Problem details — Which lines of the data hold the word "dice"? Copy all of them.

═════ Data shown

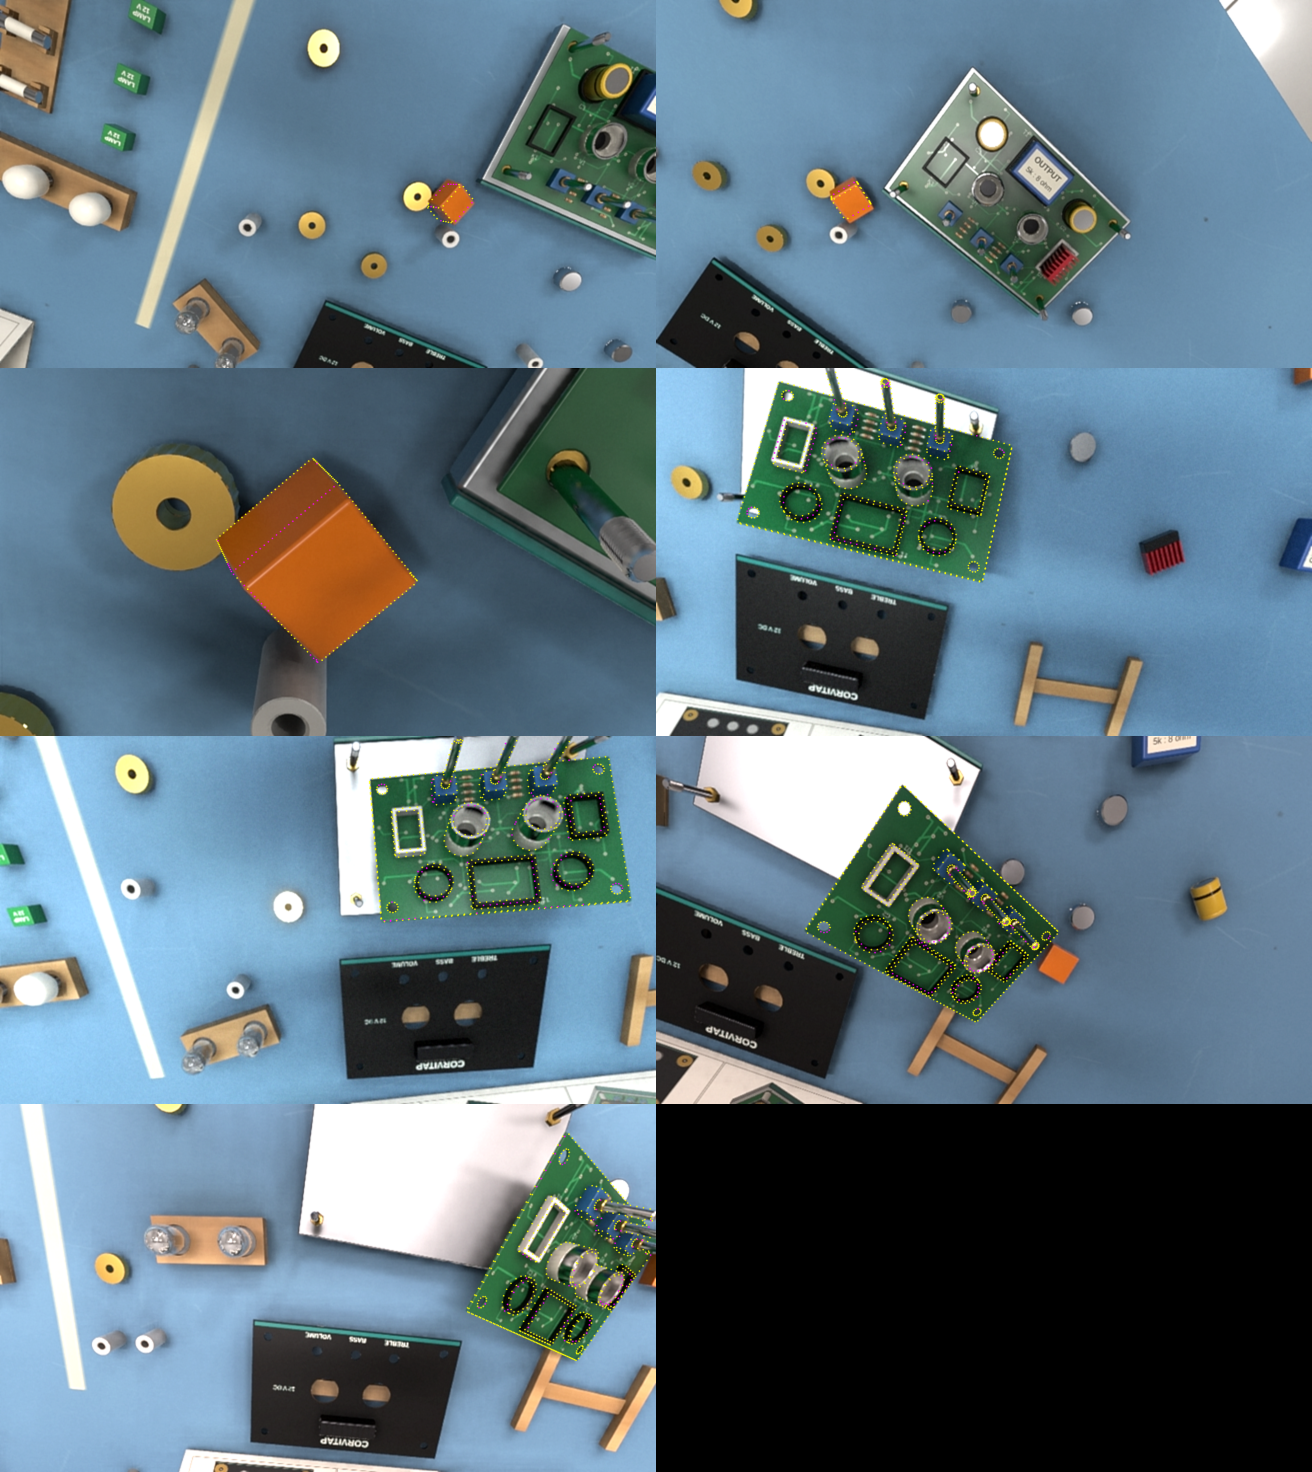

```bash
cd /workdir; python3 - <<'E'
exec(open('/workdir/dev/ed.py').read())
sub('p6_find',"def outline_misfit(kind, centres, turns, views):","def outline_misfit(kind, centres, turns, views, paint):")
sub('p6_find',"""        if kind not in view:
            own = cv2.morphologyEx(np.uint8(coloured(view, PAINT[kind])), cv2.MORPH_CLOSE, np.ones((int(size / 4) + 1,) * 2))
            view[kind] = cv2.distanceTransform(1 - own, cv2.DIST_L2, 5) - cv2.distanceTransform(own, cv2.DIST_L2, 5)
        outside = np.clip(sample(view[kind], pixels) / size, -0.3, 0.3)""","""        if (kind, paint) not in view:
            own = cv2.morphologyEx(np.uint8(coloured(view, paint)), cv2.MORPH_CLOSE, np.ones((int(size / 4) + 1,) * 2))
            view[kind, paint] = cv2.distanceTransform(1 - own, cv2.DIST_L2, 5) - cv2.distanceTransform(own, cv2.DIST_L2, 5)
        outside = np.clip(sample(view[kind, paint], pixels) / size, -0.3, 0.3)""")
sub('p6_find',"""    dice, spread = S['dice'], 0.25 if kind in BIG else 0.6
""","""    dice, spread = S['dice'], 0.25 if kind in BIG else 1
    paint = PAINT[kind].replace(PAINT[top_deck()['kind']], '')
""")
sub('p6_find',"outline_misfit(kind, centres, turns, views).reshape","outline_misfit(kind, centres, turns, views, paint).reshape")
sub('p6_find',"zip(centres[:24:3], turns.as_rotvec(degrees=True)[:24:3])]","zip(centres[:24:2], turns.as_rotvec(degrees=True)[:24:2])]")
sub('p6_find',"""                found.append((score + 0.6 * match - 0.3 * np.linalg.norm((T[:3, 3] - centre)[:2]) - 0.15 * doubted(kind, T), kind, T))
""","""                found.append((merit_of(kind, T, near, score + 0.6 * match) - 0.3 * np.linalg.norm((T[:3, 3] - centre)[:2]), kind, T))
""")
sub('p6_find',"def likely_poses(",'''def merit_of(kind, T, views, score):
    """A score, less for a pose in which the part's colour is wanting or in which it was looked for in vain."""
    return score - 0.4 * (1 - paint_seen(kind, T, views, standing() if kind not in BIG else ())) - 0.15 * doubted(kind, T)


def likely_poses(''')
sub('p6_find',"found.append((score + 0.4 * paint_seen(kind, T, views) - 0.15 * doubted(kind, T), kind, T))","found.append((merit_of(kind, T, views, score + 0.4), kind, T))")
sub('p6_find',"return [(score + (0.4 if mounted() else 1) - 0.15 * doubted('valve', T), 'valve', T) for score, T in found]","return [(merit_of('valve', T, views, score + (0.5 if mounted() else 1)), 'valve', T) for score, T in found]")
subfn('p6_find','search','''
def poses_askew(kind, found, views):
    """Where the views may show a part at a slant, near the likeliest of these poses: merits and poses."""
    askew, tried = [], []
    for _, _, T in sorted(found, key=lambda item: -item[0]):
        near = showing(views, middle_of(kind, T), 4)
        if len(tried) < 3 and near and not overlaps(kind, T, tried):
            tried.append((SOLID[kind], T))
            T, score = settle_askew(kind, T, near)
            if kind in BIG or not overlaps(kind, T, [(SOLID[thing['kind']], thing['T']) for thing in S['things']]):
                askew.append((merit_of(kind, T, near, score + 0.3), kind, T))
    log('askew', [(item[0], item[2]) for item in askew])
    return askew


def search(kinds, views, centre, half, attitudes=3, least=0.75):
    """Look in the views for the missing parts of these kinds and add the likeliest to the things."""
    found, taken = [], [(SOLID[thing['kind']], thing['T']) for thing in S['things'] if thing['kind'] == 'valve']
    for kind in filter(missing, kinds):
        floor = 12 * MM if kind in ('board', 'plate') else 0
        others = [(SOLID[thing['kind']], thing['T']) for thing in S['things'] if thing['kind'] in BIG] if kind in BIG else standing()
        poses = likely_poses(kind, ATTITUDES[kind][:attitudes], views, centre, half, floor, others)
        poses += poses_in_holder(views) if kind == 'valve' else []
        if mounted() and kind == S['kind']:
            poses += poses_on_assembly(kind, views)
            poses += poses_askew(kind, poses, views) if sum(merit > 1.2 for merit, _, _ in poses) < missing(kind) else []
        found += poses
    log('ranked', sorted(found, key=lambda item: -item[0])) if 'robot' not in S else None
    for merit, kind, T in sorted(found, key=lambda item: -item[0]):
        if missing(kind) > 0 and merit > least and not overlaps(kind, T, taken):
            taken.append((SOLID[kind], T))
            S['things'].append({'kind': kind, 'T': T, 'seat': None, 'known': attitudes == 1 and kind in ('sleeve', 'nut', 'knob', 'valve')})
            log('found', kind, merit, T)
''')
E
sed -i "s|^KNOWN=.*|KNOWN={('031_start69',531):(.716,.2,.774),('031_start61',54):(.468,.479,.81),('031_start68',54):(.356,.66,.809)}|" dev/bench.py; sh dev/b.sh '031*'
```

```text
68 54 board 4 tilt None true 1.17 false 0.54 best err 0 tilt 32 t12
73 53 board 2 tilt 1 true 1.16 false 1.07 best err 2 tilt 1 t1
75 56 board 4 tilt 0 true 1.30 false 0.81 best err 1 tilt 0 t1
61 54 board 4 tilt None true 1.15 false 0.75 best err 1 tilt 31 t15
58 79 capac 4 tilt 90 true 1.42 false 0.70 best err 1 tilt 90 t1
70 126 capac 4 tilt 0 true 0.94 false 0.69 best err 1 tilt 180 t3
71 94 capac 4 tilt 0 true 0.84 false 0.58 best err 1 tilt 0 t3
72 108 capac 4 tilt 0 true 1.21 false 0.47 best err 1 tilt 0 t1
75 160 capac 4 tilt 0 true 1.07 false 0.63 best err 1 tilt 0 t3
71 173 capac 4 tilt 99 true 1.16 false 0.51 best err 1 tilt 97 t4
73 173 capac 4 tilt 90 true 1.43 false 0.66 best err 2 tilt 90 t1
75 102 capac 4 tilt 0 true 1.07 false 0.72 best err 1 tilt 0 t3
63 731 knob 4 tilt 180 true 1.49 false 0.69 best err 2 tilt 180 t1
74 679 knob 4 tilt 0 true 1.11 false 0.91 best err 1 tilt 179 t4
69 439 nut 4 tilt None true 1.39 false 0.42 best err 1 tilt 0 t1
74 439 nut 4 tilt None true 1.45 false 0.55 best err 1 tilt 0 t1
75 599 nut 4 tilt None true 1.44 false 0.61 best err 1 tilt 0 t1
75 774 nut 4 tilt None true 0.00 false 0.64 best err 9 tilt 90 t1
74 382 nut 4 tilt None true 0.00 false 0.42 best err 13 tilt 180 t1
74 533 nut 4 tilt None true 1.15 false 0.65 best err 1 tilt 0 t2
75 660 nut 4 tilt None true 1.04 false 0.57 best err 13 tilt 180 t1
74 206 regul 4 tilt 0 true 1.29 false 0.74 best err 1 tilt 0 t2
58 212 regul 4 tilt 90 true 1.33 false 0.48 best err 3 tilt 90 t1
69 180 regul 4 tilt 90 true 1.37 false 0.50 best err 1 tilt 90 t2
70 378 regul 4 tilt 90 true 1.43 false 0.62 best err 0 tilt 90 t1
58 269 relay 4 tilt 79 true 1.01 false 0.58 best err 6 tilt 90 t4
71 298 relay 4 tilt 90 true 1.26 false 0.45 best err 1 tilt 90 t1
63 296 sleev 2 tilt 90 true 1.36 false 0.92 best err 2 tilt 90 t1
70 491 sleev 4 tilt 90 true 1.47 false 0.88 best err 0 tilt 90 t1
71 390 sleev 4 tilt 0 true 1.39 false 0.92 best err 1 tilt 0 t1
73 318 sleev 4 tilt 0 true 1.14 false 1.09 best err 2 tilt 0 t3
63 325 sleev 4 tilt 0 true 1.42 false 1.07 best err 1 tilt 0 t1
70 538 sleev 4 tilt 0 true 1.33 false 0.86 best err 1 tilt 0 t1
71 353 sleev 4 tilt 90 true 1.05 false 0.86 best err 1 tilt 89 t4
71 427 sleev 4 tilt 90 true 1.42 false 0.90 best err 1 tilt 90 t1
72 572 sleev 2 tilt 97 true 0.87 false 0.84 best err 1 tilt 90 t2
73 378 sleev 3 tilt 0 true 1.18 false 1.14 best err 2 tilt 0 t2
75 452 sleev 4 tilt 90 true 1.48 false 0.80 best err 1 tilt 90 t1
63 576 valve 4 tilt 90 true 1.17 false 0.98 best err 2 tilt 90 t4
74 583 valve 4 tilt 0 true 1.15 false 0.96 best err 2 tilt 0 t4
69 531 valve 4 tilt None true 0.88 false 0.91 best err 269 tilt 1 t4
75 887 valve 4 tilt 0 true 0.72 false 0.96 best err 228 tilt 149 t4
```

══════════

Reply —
sub('p6_find',"""    dice, spread = S['dice'], 0.25 if kind in BIG else 0.6
""","""    dice, spread = S['dice'], 0.25 if kind in BIG else 1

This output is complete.